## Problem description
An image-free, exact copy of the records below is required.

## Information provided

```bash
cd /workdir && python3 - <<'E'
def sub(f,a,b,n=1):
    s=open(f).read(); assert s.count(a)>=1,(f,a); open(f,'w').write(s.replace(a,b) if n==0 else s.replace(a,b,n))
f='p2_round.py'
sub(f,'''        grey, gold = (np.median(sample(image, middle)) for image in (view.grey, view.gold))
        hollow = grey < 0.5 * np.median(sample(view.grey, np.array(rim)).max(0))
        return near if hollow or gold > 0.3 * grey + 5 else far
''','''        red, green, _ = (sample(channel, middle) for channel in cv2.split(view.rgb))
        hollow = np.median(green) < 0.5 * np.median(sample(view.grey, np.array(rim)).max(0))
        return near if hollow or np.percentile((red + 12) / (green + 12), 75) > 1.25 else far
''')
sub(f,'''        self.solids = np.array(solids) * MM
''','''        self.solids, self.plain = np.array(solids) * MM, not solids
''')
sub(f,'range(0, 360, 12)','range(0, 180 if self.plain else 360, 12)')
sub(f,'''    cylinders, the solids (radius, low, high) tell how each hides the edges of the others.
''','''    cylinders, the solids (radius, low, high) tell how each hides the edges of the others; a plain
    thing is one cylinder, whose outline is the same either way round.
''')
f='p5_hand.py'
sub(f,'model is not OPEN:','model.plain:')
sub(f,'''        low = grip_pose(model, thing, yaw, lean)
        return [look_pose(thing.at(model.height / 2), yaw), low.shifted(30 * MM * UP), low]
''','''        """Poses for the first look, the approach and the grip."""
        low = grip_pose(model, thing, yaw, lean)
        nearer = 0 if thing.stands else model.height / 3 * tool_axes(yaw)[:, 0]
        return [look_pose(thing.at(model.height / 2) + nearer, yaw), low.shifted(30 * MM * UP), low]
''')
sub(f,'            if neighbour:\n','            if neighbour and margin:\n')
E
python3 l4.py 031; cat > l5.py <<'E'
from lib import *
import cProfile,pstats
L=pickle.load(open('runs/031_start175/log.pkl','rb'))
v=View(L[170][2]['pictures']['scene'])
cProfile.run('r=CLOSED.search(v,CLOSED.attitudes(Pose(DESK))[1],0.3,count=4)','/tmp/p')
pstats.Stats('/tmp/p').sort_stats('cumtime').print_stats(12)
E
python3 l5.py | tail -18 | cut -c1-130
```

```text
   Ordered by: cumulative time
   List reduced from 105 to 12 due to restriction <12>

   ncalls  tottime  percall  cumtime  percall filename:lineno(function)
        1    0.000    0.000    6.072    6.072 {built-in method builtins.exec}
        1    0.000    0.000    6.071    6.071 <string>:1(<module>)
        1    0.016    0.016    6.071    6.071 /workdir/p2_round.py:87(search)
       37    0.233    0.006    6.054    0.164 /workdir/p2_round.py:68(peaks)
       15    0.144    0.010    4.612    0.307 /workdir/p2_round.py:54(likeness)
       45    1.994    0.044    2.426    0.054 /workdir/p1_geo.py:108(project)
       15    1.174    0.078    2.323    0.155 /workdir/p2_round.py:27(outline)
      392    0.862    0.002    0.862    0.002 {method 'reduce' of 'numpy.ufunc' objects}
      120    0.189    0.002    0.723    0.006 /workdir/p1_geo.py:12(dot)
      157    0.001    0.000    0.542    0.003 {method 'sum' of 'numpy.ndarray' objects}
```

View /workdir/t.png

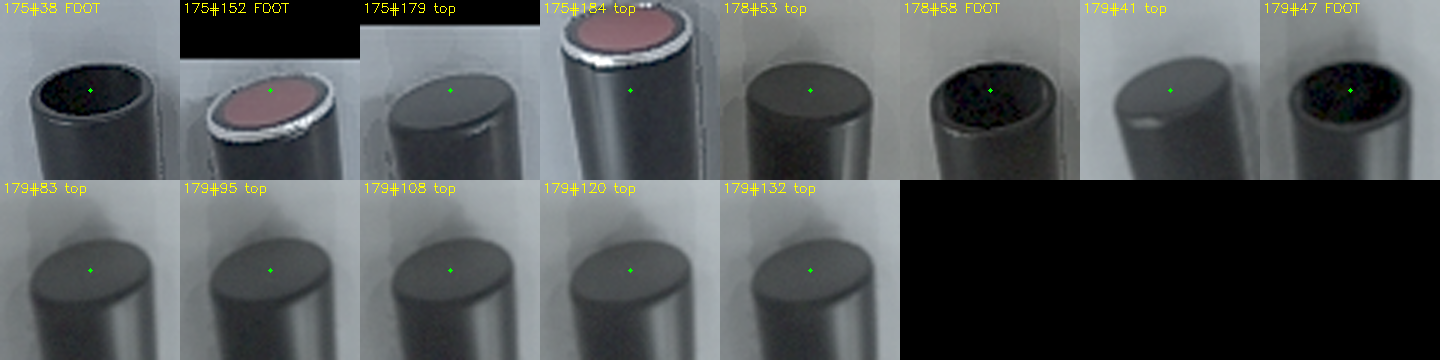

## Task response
```bash
cd /workdir && python3 - <<'E'
def sub(f,a,b,n=1):
    s=open(f).read(); assert s.count(a)>=1,(f,a); open(f,'w').write(s.replace(a,b) if n==0 else s.replace(a,b,n))
f='p2_round.py'
sub(f,'''        grey, gold = (np.median(sample(image, middle)) for image in (view.grey, view.gold))
        hollow = grey < 0.5 * np.median(sample(view.grey, np.array(rim)).max(0))
        return near if hollow or gold > 0.3 * grey + 5 else far
''','''        red, green, _ = (sample(channel, middle) for channel in cv2.split(view.rgb))
        hollow = np.median(green) < 0.5 * np.median(sample(view.grey, np.array(rim)).max(0))
        return near if hollow or np.percentile((red + 12) / (green + 12), 75) > 1.25 else far
''')
sub(f,'''        self.solids = np.array(solids) * MM
''','''        self.solids, self.plain = np.array(solids) * MM, not solids
''')
sub(f,'range(0, 360, 12)','range(0, 180 if self.plain else 360, 12)')
sub(f,'''    cylinders, the solids (radius, low, high) tell how each hides the edges of the others.
''','''    cylinders, the solids (radius, low, high) tell how each hides the edges of the others; a plain
    thing is one cylinder, whose outline is the same either way round.
''')
f='p5_hand.py'
sub(f,'model is not OPEN:','model.plain:')
sub(f,'''        low = grip_pose(model, thing, yaw, lean)
        return [look_pose(thing.at(model.height / 2), yaw), low.shifted(30 * MM * UP), low]
''','''        """Poses for the first look, the approach and the grip."""
        low = grip_pose(model, thing, yaw, lean)
        nearer = 0 if thing.stands else model.height / 3 * tool_axes(yaw)[:, 0]
        return [look_pose(thing.at(model.height / 2) + nearer, yaw), low.shifted(30 * MM * UP), low]
''')
sub(f,'            if neighbour:\n','            if neighbour and margin:\n')
E
python3 l4.py 031; cat > l5.py <<'E'
from lib import *
import cProfile,pstats
L=pickle.load(open('runs/031_start175/log.pkl','rb'))
v=View(L[170][2]['pictures']['scene'])
cProfile.run('r=CLOSED.search(v,CLOSED.attitudes(Pose(DESK))[1],0.3,count=4)','/tmp/p')
pstats.Stats('/tmp/p').sort_stats('cumtime').print_stats(12)
E
python3 l5.py | tail -18 | cut -c1-130
```

```text
   Ordered by: cumulative time
   List reduced from 105 to 12 due to restriction <12>

   ncalls  tottime  percall  cumtime  percall filename:lineno(function)
        1    0.000    0.000    6.072    6.072 {built-in method builtins.exec}
        1    0.000    0.000    6.071    6.071 <string>:1(<module>)
        1    0.016    0.016    6.071    6.071 /workdir/p2_round.py:87(search)
       37    0.233    0.006    6.054    0.164 /workdir/p2_round.py:68(peaks)
       15    0.144    0.010    4.612    0.307 /workdir/p2_round.py:54(likeness)
       45    1.994    0.044    2.426    0.054 /workdir/p1_geo.py:108(project)
       15    1.174    0.078    2.323    0.155 /workdir/p2_round.py:27(outline)
      392    0.862    0.002    0.862    0.002 {method 'reduce' of 'numpy.ufunc' objects}
      120    0.189    0.002    0.723    0.006 /workdir/p1_geo.py:12(dot)
      157    0.001    0.000    0.542    0.003 {method 'sum' of 'numpy.ndarray' objects}
```

View /workdir/t.png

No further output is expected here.